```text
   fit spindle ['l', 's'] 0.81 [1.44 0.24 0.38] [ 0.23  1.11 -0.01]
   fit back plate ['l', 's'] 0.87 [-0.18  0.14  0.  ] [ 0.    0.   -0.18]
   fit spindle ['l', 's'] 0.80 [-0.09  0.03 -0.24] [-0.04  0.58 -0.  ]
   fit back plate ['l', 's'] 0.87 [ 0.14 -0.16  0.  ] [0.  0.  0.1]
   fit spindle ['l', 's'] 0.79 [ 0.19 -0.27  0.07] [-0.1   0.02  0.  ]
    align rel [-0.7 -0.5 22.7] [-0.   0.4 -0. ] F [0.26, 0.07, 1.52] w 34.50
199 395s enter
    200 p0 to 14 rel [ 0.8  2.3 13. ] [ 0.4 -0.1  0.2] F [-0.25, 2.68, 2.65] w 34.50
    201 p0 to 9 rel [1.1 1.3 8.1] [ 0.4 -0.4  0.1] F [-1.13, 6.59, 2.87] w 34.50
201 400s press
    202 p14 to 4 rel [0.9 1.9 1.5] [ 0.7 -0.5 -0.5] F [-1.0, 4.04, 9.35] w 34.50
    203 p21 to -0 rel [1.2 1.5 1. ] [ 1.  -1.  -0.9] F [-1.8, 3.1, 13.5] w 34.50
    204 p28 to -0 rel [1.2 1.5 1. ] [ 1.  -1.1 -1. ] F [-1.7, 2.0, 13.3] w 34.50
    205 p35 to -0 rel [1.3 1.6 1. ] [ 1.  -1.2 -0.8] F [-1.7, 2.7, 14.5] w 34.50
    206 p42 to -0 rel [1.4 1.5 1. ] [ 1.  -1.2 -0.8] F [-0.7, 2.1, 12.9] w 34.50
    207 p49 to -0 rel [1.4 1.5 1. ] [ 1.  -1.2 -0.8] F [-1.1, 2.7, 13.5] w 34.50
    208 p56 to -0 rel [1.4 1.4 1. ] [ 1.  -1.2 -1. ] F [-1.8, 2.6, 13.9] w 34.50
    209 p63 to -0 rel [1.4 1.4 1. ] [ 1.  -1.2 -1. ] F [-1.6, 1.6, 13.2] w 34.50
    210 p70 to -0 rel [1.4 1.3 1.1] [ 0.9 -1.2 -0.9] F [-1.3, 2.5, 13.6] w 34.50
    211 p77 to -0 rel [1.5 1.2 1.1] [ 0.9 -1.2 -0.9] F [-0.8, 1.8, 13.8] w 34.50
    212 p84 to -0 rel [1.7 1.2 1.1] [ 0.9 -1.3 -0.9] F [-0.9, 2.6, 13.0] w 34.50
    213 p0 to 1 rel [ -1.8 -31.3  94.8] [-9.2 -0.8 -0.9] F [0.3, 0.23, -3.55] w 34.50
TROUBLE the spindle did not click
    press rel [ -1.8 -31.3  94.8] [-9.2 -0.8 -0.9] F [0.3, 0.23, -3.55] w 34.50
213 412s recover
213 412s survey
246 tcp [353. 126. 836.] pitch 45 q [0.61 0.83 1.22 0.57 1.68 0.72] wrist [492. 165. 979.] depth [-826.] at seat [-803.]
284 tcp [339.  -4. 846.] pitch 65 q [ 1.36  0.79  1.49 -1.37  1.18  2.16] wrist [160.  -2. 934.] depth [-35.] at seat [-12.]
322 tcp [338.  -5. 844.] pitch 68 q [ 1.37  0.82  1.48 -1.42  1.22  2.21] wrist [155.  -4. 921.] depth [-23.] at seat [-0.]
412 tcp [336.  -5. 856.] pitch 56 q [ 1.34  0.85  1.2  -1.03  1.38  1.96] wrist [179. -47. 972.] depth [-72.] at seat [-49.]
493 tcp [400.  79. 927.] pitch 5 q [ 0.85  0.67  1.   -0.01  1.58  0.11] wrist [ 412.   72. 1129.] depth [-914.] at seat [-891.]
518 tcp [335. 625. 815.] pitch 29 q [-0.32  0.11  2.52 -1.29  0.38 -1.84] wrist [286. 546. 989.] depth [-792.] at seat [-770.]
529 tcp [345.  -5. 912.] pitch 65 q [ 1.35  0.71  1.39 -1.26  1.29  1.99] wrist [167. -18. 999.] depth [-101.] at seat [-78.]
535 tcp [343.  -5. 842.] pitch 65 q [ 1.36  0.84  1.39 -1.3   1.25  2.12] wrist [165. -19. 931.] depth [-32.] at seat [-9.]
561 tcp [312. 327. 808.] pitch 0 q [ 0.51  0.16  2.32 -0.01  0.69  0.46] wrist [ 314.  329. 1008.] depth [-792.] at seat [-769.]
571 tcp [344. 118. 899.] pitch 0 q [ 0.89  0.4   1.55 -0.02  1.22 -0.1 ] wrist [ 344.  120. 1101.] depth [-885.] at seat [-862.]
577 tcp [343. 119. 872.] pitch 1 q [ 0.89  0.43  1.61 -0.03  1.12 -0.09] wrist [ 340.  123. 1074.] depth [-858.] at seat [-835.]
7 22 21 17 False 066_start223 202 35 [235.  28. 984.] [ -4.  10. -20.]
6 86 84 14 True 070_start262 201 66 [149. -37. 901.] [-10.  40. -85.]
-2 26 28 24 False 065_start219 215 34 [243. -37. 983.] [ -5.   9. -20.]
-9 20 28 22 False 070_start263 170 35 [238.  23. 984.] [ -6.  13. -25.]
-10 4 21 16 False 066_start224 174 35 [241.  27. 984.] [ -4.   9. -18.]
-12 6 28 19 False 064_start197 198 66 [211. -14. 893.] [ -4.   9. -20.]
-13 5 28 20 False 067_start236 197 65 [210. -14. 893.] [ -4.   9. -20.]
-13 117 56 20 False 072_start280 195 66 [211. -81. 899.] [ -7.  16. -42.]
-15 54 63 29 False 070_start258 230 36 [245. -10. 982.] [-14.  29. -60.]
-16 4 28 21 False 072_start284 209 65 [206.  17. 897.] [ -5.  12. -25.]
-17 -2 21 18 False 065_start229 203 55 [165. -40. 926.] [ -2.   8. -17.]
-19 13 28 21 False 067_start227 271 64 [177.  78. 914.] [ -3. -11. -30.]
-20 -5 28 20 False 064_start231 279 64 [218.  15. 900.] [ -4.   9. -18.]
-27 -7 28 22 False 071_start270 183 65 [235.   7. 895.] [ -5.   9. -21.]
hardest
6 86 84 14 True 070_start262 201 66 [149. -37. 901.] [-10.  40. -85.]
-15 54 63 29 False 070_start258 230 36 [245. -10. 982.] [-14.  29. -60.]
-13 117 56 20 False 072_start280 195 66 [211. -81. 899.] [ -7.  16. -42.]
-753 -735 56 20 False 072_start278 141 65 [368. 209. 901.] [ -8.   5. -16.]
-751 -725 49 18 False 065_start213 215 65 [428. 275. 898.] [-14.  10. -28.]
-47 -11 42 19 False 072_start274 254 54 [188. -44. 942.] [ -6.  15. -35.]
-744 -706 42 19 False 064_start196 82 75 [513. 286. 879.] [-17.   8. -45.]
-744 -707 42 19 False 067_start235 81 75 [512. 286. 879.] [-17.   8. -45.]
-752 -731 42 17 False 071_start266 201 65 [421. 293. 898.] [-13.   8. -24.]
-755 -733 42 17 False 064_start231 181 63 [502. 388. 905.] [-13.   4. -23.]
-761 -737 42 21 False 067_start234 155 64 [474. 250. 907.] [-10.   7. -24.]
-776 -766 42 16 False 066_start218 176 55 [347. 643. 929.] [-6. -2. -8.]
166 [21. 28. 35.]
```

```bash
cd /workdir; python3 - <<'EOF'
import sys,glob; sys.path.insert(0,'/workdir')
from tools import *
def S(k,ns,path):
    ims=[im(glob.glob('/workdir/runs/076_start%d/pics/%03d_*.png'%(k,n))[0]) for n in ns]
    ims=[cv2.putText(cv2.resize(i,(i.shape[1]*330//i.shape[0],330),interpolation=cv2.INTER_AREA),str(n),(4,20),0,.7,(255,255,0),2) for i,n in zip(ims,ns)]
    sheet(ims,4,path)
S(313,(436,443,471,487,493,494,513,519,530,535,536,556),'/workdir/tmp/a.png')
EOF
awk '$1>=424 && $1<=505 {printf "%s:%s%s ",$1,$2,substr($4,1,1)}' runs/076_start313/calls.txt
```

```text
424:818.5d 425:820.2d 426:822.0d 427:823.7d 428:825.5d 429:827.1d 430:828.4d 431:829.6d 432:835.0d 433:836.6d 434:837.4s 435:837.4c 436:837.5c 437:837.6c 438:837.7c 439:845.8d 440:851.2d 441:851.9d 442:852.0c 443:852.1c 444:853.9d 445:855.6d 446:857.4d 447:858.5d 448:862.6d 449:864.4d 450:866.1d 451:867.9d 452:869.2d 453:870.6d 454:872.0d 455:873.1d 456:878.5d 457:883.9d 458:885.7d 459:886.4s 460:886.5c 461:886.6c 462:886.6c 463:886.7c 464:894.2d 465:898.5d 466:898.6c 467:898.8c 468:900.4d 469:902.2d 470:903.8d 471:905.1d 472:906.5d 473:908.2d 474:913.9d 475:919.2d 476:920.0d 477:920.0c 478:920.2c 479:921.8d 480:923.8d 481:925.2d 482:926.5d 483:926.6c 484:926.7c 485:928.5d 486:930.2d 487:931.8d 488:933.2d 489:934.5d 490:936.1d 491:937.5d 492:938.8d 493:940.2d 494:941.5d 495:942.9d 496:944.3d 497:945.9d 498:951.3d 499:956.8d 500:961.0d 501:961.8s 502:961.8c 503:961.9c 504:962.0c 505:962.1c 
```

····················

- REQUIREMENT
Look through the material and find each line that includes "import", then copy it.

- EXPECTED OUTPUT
import sys,glob; sys.path.insert(0,'/workdir')
from tools import *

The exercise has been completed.